About three hours later - at 2:50am, to be precise - I was woken by a most unholy crash from the other end of the boat.  When I got up to investigate I found my wall-hung kitchen cupboard could no longer accurately be described as wall-hung, since it and all its contents were now jauntily strewn about the kitchen floor, wedged between the two counters.


On the plus side, the temperature in the main cabin was quite cozy by this time, so at least I was comfortable for the hour and a half it took me to gently pick my way through the broken wine glasses and the scattered canned goods and get the cupboard sort of back into place.  For the first while I loudly cursed that mysterious double-moored boat, whose incessant knocking had obviously caused the cupboard to leap to its death.  Then I looked a bit more closely at the brackets from which the cupboard had been hung and quickly redirected my mutterings to whatever mouth-breathing moron hung those brackets from a grand total of four tiny half inch screws sunk into thin and suspiciously ill-supported decorative tongue-in-groove siding.  I was reminded of when I owned an old house in Winnipeg and regularly muttered imprecations against the former owner for some inexplicably bizarre “home improvement” decision he’d made. And then I sighed, and rested the cabinet on the counter, securing it with four very long screws into the substantial stern wall of the boat, and a steel bracket for good measure.  And then I went outside and tightened the ropes on the offending boat so that I might be able to get a few hours sleep, and poured myself a large glass of port and retired to my bed once again.

(The next morning I met the wife of the couple on the other boat and of course she was lovely and apologetic about having to double moor.  Apparently they got caught in the heavy weather and didn't feel they had much option.  And she thanked me for tightening their lines.  And the next day her husband helped me slip out and continue down the canal.  So they were nice and friendly and perfectly reasonable.  But they still don't know how to tie a freakin' knot.)

So that was last week.  The cupboard is fine now, still resting on the counter, and now with its forward door bolted back on, because of course the screws in the hinges pulled right out of the particle board on impact.  And while I did lose a little metal-and-mirror side cabinet I’d been using for storing spices (bent and damaged beyond repair), I have to admit that having the cupboard a bit lower is kind of convenient.  And it’s all temporary anyway, because there’s no way that cupboard will still be in that kitchen once I finally get it all sorted out.

And how about some GOOD news on the boat renovation front?  Because I’ve got that too!  I spent much of my time in Willesden Junction working on the bedroom, and I’m really pleased with the results.  The ceiling and walls have been painted white, so it’s much brighter.  And I dismantled some old shelves and trimmed them down with nice curvy corners and re-purposed them by hanging them from the wall (with nice chunky steel brackets and proper screws, I might add…).
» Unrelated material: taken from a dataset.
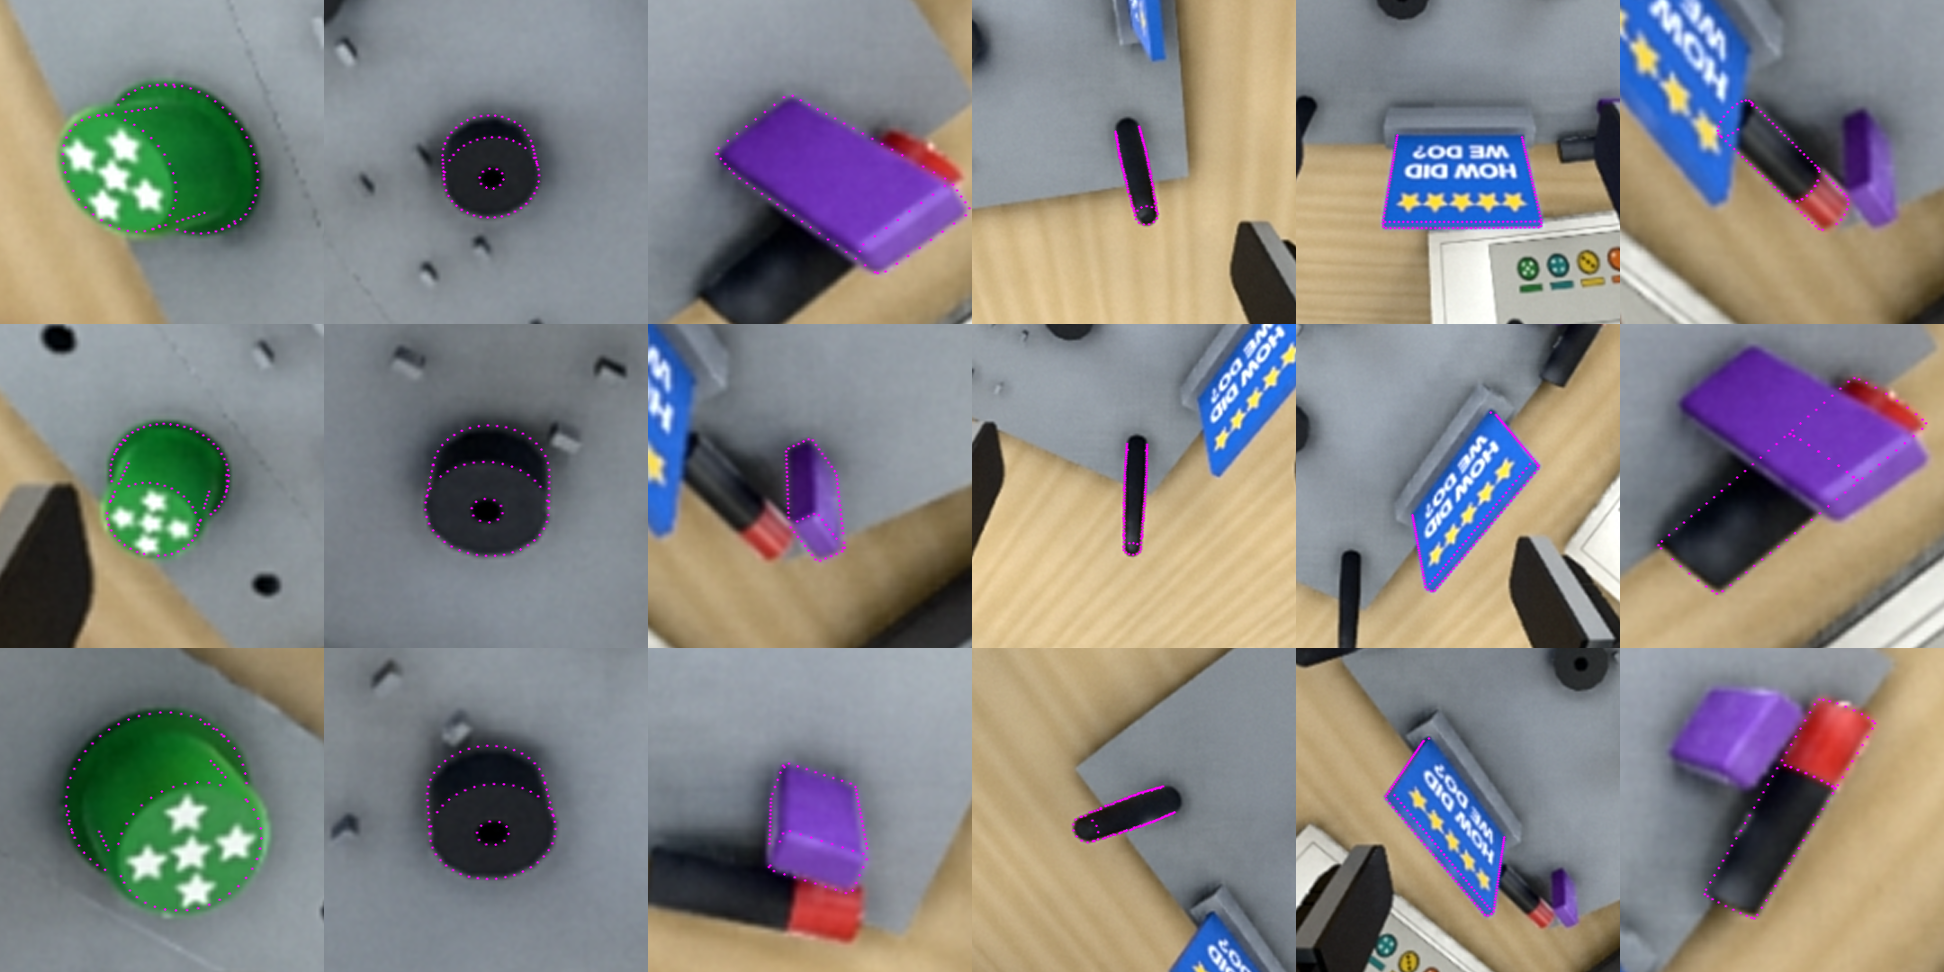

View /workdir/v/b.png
Having stuff up off the floor makes a difference, and using much narrower shelves beside the bed means that I was finally able to unstack the two narrow mattresses and reconfigure them into a lower, wider version that is much more comfortable and grown-up.

Here’s a picture of the bedroom last year.

And here it is now!

See?  Wall-hung things that won’t abandon their posts at the slightest tap!

And here it is looking the other way.

Seeing what a difference a bit of paint and some other small, easy changes makes is hugely satisfying and reassuring.  Now I can look at my bedroom and imagine what it'll be like when the whole boat is more like this.  I've still got miles to go, but at least I've started down the road and it feels great.

* P.S.  I had a few suggestions about what phrase one could use to describe the act of moving the boat when "sailing" and "driving" both didn't seem quite right.  "Manning the tiller" was suggested, as was "under way" but I think the one I prefer it "piloting".  Thanks, PW!

1 Comment:

daphne said...

The Hudson Bay blanket is a nice touch.